Upon the Effective Time, each certificate, if any, representing
shares of the Company’s common stock immediately prior to the
reverse stock split will be deemed to represent the number of full
shares of common stock resulting from the reverse stock split.
Stockholders holding their shares in book entry form are not
required to take any action, as their shares will be adjusted
directly by CST.
About 23andMe
23andMe is a genetics-led consumer healthcare and therapeutics
company empowering a healthier future. For more information, please
visit www.23andme.com.
Forward-Looking Statements
This press release contains forward-looking statements within
the meaning of Section 27A of the Securities Act of 1933, as
amended, and Section 21E of the Securities Exchange Act of 1934, as
amended. All statements, other than statements of historical fact,
included or incorporated in this press release are forward-looking
statements. The words “believes,” “anticipates,” “estimates,”
“plans,” “expects,” “intends,” “may,” “could,” “should,”
“potential,” “likely,” “projects,” “predicts,” “continue,” “will,”
“schedule,” and “would” or, in each case, their negative or other
variations or comparable terminology, are intended to identify
forward-looking statements, although not all forward-looking
statements contain these identifying words. These forward-looking
statements are predictions based on 23andMe’s current expectations
and projections about future events and various assumptions.

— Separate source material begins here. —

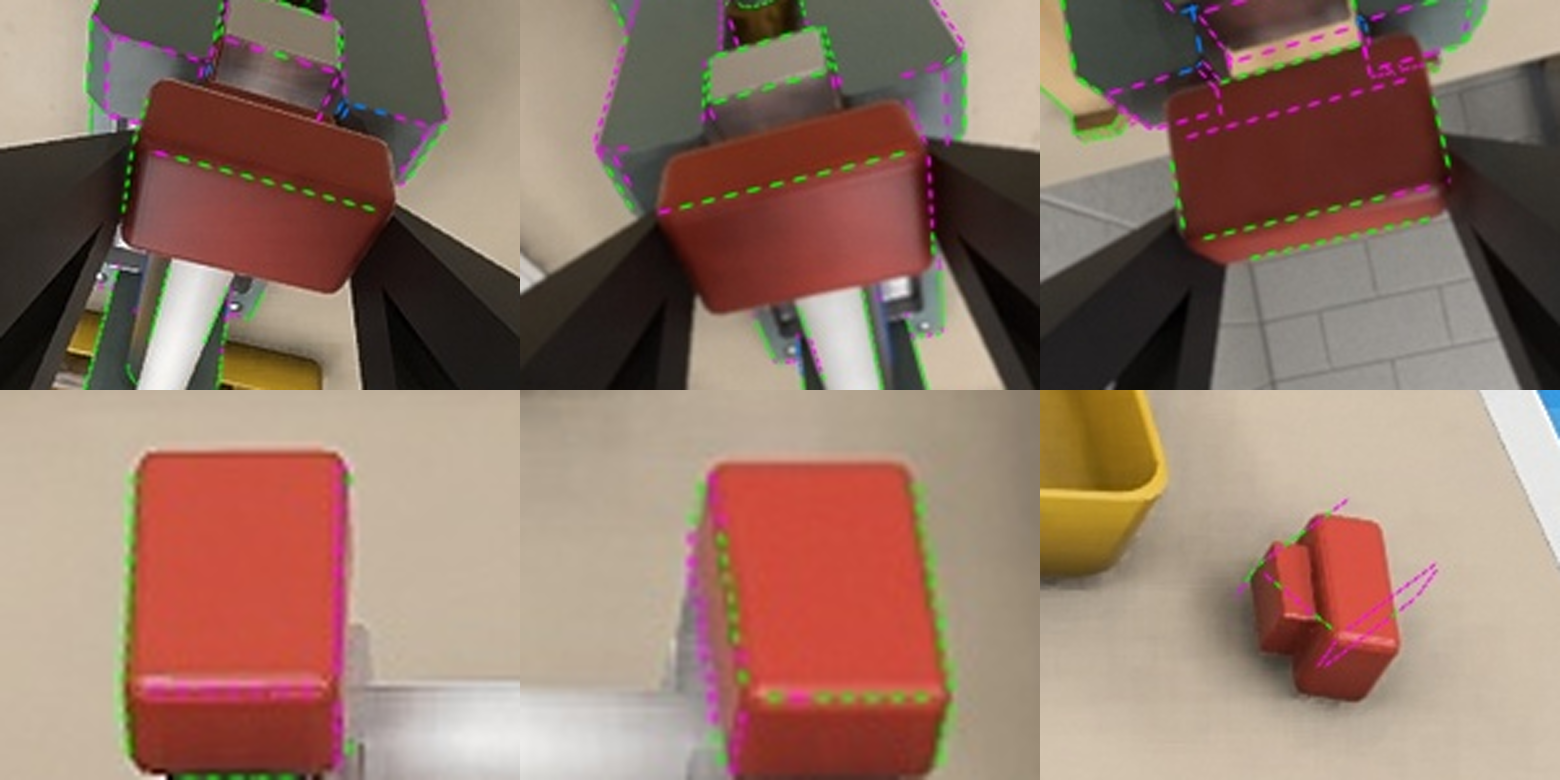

23andMe cannot guarantee that it will actually achieve the plans,
intentions, or expectations disclosed in its forward-looking
statements and you should not place undue reliance on 23andMe’s
forward-looking statements. These forward-looking statements
involve a number of risks, uncertainties (many of which are beyond
the control of 23andMe), or other assumptions that may cause actual
results or performance to differ materially from those expressed or
implied by these forward-looking statements. Among such risks and
uncertainties are unexpected developments with respect to the
reverse stock split, including, without limitation, future
decreases in the price of the Company’s Class A common stock
whether due to, among other things, the announcement of the reverse
stock split, the Company’s inability to make its Class A common
stock more attractive to a broader range of institutional or other
investors, or an inability to increase the stock price in an amount
sufficient to satisfy compliance with the Nasdaq’s minimum closing
bid price requirement for continued listing. The forward-looking
statements contained herein are also subject generally to other
risks and uncertainties that are described from time to time in the
Company’s filings with the Securities and Exchange Commission,
including under Item 1A, “Risk Factors” in the Company’s most
recent Annual Report on Form 10-K, as filed with the Securities and
Exchange Commission, and as revised and updated by the Company’s
Quarterly Reports on Form 10-Q and Current Reports on Form 8-K. The
statements made herein are made as of the date of this press
release and, except as may be required by law, the Company
undertakes no obligation to update them, whether as a result of new
information, developments, or otherwise.